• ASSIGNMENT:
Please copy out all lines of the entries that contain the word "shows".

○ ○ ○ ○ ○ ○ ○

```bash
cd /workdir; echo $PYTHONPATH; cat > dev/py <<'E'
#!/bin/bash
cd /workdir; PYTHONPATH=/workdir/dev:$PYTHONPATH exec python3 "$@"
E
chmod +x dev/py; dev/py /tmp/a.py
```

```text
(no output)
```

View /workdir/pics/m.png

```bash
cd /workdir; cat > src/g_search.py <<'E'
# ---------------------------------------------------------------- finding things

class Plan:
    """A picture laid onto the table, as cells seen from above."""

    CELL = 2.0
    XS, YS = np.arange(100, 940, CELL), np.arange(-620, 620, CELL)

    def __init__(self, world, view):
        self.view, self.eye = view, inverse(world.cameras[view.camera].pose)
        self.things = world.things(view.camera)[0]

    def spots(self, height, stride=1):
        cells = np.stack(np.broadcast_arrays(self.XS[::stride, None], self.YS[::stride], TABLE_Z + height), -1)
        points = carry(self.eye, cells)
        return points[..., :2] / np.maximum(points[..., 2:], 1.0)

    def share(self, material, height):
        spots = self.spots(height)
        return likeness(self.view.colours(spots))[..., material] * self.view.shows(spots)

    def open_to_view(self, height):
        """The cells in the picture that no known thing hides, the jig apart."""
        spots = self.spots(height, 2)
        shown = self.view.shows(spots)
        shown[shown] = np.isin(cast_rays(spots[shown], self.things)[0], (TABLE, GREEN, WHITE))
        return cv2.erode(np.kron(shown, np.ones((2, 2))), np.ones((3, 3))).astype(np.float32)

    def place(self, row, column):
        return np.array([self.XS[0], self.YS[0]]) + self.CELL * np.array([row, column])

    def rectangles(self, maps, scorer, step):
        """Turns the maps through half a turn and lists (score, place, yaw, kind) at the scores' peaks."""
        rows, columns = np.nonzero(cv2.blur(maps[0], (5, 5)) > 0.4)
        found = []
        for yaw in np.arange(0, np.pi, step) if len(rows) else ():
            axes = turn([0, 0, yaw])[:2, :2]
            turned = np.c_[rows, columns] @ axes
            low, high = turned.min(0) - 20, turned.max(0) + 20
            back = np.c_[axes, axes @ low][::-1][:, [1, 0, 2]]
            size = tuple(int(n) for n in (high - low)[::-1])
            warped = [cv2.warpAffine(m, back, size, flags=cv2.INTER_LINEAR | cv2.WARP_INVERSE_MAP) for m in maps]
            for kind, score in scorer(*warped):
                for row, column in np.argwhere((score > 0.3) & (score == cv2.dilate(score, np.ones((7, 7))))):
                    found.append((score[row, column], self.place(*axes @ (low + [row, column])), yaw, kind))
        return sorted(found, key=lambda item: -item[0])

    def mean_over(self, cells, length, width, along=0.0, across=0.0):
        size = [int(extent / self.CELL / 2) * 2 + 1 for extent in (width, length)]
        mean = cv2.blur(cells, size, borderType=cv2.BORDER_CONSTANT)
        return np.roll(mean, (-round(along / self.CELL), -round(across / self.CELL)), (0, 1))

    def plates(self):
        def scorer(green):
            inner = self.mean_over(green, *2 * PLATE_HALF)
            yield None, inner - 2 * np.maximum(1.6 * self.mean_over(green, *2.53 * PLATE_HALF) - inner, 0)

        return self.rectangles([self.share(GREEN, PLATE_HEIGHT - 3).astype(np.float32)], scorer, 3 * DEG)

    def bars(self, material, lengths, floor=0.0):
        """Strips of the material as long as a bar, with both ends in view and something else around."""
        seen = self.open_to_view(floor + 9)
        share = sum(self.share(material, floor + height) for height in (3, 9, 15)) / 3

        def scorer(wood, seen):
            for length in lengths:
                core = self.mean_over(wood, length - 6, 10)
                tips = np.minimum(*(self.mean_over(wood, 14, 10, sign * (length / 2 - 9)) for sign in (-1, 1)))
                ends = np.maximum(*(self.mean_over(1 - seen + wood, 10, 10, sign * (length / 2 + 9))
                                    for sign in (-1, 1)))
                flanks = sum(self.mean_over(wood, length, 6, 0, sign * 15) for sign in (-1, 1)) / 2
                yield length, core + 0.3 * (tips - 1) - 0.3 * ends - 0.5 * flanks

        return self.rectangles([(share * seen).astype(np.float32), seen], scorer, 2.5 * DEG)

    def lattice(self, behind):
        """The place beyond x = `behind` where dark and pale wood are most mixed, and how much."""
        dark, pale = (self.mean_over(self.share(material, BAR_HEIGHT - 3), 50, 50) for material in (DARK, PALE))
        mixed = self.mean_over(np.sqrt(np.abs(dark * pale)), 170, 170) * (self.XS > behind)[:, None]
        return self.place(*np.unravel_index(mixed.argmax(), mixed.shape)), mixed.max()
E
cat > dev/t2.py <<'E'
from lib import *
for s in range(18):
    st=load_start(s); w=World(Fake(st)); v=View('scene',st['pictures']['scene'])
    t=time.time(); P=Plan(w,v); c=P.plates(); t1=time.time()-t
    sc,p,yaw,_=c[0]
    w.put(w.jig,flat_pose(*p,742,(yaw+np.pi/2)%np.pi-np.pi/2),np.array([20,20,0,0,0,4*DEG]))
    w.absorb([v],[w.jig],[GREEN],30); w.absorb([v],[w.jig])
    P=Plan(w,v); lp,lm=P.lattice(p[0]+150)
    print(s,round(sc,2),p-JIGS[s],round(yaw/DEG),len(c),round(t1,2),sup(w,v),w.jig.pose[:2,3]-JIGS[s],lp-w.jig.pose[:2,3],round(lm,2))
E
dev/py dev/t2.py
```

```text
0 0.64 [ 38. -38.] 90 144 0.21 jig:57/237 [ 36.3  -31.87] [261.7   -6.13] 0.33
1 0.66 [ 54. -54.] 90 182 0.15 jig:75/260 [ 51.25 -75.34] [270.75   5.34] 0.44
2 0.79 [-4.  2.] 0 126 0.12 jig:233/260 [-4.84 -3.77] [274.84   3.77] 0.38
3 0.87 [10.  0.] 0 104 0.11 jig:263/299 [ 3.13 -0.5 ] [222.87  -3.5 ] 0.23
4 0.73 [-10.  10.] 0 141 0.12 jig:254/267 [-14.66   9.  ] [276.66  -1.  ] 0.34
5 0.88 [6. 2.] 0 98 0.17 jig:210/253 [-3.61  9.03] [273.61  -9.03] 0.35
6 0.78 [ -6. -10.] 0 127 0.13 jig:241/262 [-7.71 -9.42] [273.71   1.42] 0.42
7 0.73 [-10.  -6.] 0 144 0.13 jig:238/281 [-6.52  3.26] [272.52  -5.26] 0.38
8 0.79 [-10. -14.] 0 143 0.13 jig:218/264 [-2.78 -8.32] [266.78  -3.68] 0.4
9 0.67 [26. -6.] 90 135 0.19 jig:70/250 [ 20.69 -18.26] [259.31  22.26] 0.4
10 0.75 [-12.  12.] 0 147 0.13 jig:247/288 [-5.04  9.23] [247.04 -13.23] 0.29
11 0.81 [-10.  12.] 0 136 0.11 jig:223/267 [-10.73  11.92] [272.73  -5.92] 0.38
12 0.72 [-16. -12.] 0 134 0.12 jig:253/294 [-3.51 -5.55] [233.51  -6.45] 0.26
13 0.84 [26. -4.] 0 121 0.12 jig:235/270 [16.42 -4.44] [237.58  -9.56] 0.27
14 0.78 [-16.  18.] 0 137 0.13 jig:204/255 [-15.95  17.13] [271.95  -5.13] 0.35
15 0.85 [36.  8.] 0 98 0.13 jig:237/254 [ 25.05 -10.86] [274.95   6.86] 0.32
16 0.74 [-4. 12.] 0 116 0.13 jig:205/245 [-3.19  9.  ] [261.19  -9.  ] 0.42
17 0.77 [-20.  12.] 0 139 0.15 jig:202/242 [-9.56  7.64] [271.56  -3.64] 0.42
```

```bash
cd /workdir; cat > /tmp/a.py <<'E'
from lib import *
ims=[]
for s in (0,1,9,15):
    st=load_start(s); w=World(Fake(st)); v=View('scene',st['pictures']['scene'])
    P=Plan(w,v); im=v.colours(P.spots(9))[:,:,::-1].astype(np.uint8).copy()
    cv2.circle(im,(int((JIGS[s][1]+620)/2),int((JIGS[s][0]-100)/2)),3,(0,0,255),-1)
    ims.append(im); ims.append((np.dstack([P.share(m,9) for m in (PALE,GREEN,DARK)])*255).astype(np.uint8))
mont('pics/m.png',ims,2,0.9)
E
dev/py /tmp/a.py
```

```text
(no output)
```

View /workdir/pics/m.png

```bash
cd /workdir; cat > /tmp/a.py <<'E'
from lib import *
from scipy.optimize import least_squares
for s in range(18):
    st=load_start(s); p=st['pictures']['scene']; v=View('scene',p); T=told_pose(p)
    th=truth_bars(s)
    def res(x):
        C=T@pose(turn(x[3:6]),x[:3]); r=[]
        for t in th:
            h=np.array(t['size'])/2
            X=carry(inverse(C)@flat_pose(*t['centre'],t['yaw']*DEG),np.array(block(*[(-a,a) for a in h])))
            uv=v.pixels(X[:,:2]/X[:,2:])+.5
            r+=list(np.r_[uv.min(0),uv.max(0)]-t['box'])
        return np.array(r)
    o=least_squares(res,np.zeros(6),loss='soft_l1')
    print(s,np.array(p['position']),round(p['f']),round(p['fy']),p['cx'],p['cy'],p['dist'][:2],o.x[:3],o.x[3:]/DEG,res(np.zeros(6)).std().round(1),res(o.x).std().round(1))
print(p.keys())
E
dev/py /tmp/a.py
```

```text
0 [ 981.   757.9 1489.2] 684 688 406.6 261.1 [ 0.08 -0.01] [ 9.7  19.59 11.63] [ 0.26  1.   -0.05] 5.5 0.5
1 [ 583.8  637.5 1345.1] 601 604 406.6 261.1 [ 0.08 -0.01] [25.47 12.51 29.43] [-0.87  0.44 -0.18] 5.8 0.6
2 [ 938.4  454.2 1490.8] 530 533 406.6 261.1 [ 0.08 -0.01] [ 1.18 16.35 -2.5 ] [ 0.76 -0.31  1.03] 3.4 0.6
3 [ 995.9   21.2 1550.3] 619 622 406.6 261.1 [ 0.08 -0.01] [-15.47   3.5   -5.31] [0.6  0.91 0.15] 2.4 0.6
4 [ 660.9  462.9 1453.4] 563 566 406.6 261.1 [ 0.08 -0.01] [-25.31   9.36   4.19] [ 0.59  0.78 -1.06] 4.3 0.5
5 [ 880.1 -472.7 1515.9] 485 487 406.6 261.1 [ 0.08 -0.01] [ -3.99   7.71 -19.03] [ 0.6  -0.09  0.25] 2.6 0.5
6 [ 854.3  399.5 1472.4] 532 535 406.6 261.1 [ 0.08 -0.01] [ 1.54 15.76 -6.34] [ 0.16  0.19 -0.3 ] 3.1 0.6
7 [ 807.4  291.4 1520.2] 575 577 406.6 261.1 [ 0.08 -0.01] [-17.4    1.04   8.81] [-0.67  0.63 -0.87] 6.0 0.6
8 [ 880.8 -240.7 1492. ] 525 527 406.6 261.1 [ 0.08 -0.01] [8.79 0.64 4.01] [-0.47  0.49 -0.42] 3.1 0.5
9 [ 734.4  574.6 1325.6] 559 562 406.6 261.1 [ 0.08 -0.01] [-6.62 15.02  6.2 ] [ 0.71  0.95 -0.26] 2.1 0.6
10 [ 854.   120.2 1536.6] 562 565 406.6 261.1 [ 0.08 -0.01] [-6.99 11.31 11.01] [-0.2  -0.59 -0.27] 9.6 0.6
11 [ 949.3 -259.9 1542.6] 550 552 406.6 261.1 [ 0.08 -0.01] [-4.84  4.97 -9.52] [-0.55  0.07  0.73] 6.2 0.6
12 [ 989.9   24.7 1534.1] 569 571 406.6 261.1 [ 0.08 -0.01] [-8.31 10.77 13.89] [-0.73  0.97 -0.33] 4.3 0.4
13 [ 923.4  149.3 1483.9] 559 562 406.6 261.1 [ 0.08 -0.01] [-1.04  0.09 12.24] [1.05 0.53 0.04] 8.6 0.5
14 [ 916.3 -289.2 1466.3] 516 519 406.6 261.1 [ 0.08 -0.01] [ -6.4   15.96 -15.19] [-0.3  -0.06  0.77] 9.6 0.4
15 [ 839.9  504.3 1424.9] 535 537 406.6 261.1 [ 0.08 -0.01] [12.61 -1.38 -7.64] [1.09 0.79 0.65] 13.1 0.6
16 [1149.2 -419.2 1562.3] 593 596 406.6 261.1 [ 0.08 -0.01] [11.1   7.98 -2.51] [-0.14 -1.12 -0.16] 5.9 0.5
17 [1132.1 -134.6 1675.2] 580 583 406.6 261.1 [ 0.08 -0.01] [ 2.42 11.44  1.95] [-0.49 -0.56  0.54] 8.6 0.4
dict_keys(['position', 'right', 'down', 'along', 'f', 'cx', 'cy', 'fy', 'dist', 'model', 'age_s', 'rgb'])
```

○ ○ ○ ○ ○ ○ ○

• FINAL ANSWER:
        return likeness(self.view.colours(spots))[..., material] * self.view.shows(spots)
        shown = self.view.shows(spots)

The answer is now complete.